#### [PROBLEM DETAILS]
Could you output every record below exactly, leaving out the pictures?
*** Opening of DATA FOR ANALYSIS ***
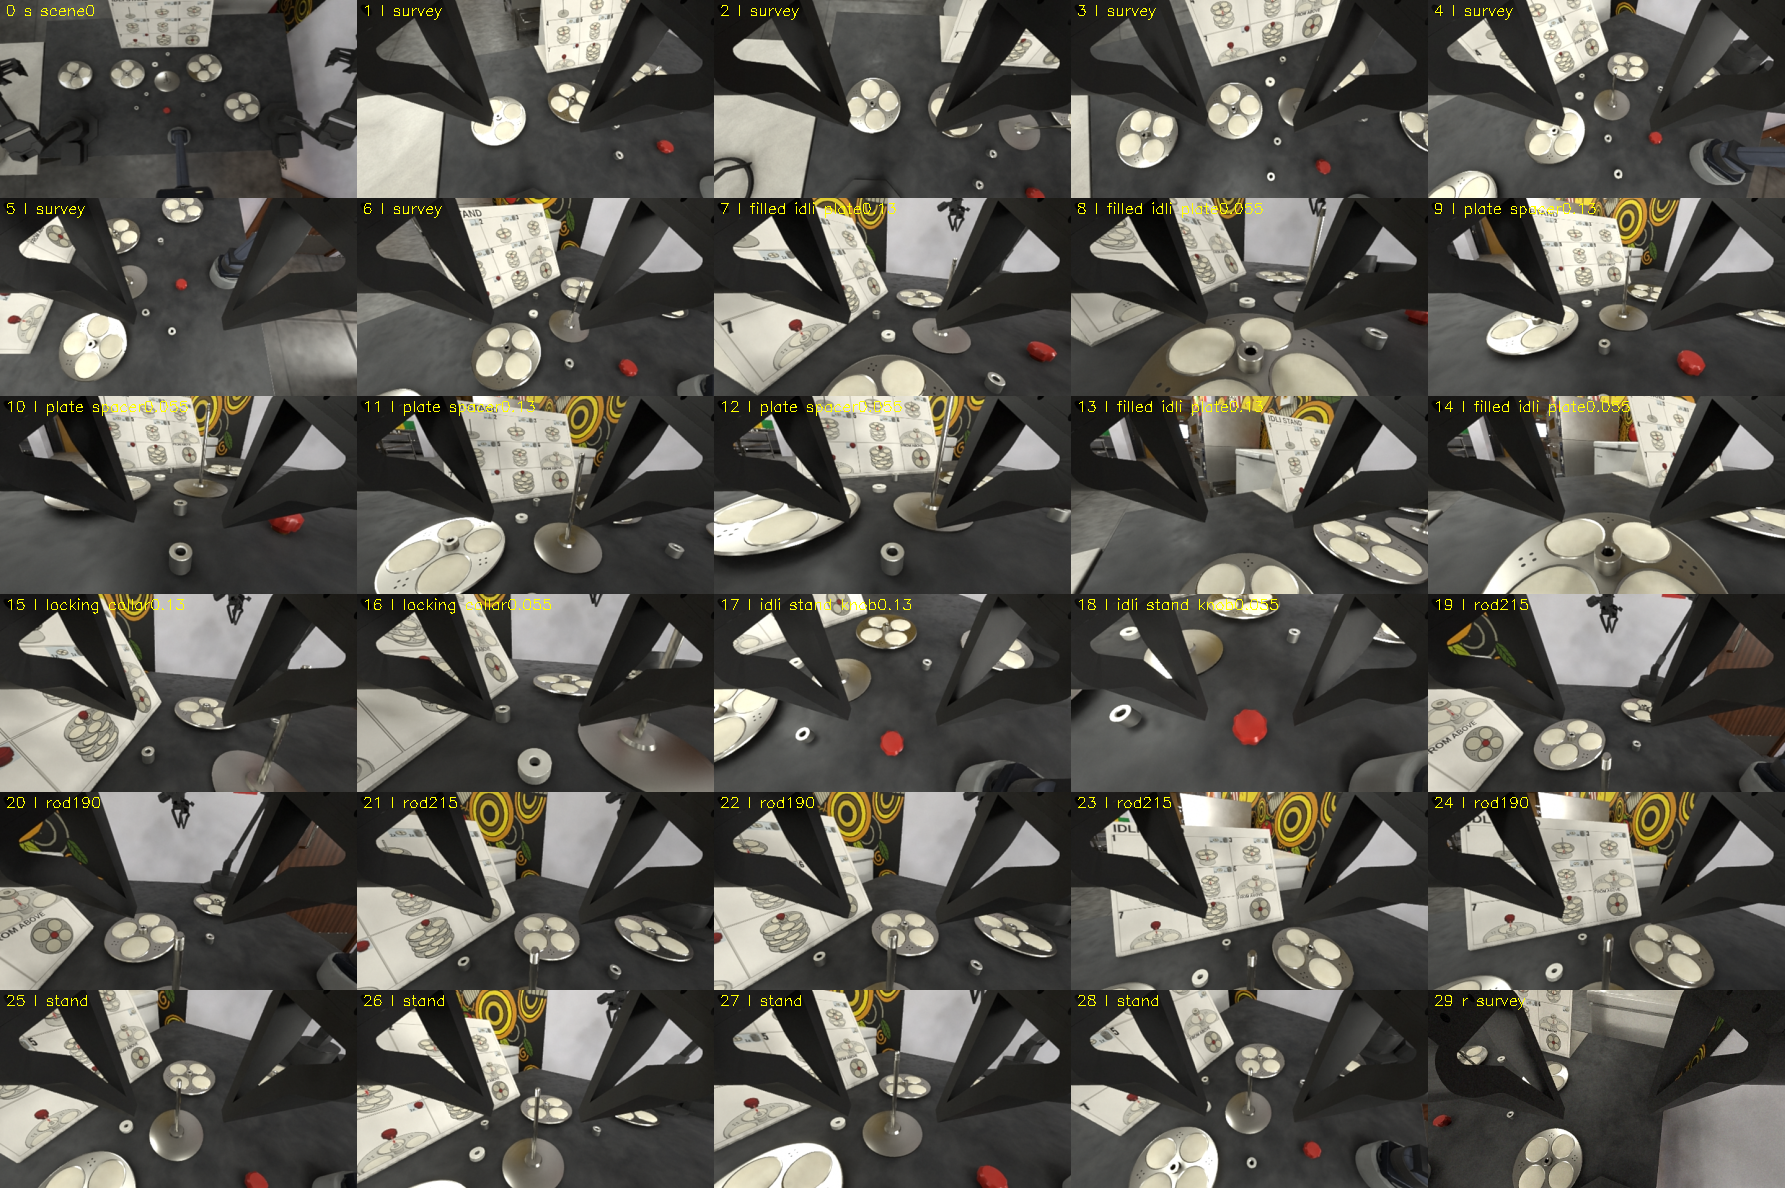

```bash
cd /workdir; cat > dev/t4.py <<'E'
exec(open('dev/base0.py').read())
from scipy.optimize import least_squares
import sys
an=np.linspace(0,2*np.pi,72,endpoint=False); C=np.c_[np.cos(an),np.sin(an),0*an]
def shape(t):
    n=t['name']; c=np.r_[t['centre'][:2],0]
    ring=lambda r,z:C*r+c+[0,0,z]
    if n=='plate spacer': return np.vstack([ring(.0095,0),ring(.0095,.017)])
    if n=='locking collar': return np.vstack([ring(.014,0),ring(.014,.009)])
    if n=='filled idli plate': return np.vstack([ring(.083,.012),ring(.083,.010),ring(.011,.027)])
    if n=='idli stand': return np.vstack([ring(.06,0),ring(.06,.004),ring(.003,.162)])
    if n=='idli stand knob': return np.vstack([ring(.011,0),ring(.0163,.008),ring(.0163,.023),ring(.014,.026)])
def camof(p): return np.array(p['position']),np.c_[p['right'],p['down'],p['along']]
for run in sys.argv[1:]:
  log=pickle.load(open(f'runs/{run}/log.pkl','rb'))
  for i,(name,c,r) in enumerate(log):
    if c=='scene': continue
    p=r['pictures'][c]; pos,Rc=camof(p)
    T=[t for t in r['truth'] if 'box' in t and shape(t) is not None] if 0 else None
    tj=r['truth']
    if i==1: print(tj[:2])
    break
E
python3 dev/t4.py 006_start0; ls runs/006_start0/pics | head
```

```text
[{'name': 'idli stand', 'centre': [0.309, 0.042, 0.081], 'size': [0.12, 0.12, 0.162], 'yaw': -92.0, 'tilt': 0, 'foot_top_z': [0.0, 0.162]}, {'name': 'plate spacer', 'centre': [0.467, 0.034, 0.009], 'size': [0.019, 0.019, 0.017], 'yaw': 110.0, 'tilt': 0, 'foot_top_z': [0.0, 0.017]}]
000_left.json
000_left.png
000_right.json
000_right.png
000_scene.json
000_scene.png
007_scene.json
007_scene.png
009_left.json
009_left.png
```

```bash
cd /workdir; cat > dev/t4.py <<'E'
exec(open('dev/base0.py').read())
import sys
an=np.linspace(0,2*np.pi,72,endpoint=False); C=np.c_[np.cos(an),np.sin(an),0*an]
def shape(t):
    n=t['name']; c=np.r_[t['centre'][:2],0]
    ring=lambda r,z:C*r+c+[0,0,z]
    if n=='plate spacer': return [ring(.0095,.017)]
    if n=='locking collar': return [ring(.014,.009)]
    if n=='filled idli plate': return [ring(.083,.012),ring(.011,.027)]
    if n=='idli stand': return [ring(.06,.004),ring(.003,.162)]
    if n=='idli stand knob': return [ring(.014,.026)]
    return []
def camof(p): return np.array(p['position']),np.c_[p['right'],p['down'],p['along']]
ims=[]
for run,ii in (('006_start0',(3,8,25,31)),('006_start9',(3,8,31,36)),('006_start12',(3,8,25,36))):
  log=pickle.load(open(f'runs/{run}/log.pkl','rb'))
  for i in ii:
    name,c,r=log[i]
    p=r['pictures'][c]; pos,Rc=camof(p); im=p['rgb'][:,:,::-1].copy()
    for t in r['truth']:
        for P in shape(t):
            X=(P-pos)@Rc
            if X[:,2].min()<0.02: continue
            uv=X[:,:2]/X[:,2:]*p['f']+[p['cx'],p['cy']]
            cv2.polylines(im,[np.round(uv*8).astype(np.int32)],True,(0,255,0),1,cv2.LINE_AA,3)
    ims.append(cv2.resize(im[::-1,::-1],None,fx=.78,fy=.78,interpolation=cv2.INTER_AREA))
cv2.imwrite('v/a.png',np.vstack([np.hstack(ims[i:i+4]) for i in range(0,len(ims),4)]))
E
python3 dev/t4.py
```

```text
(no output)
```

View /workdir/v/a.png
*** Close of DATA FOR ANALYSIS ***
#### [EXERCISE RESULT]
```bash
cd /workdir; cat > dev/t4.py <<'E'
exec(open('dev/base0.py').read())
from scipy.optimize import least_squares
import sys
an=np.linspace(0,2*np.pi,72,endpoint=False); C=np.c_[np.cos(an),np.sin(an),0*an]
def shape(t):
    n=t['name']; c=np.r_[t['centre'][:2],0]
    ring=lambda r,z:C*r+c+[0,0,z]
    if n=='plate spacer': return np.vstack([ring(.0095,0),ring(.0095,.017)])
    if n=='locking collar': return np.vstack([ring(.014,0),ring(.014,.009)])
    if n=='filled idli plate': return np.vstack([ring(.083,.012),ring(.083,.010),ring(.011,.027)])
    if n=='idli stand': return np.vstack([ring(.06,0),ring(.06,.004),ring(.003,.162)])
    if n=='idli stand knob': return np.vstack([ring(.011,0),ring(.0163,.008),ring(.0163,.023),ring(.014,.026)])
def camof(p): return np.array(p['position']),np.c_[p['right'],p['down'],p['along']]
for run in sys.argv[1:]:
  log=pickle.load(open(f'runs/{run}/log.pkl','rb'))
  for i,(name,c,r) in enumerate(log):
    if c=='scene': continue
    p=r['pictures'][c]; pos,Rc=camof(p)
    T=[t for t in r['truth'] if 'box' in t and shape(t) is not None] if 0 else None
    tj=r['truth']
    if i==1: print(tj[:2])
    break
E
python3 dev/t4.py 006_start0; ls runs/006_start0/pics | head
```

```text
[{'name': 'idli stand', 'centre': [0.309, 0.042, 0.081], 'size': [0.12, 0.12, 0.162], 'yaw': -92.0, 'tilt': 0, 'foot_top_z': [0.0, 0.162]}, {'name': 'plate spacer', 'centre': [0.467, 0.034, 0.009], 'size': [0.019, 0.019, 0.017], 'yaw': 110.0, 'tilt': 0, 'foot_top_z': [0.0, 0.017]}]
000_left.json
000_left.png
000_right.json
000_right.png
000_scene.json
000_scene.png
007_scene.json
007_scene.png
009_left.json
009_left.png
```

```bash
cd /workdir; cat > dev/t4.py <<'E'
exec(open('dev/base0.py').read())
import sys
an=np.linspace(0,2*np.pi,72,endpoint=False); C=np.c_[np.cos(an),np.sin(an),0*an]
def shape(t):
    n=t['name']; c=np.r_[t['centre'][:2],0]
    ring=lambda r,z:C*r+c+[0,0,z]
    if n=='plate spacer': return [ring(.0095,.017)]
    if n=='locking collar': return [ring(.014,.009)]
    if n=='filled idli plate': return [ring(.083,.012),ring(.011,.027)]
    if n=='idli stand': return [ring(.06,.004),ring(.003,.162)]
    if n=='idli stand knob': return [ring(.014,.026)]
    return []
def camof(p): return np.array(p['position']),np.c_[p['right'],p['down'],p['along']]
ims=[]
for run,ii in (('006_start0',(3,8,25,31)),('006_start9',(3,8,31,36)),('006_start12',(3,8,25,36))):
  log=pickle.load(open(f'runs/{run}/log.pkl','rb'))
  for i in ii:
    name,c,r=log[i]
    p=r['pictures'][c]; pos,Rc=camof(p); im=p['rgb'][:,:,::-1].copy()
    for t in r['truth']:
        for P in shape(t):
            X=(P-pos)@Rc
            if X[:,2].min()<0.02: continue
            uv=X[:,:2]/X[:,2:]*p['f']+[p['cx'],p['cy']]
            cv2.polylines(im,[np.round(uv*8).astype(np.int32)],True,(0,255,0),1,cv2.LINE_AA,3)
    ims.append(cv2.resize(im[::-1,::-1],None,fx=.78,fy=.78,interpolation=cv2.INTER_AREA))
cv2.imwrite('v/a.png',np.vstack([np.hstack(ims[i:i+4]) for i in range(0,len(ims),4)]))
E
python3 dev/t4.py
```

```text
(no output)
```

View /workdir/v/a.png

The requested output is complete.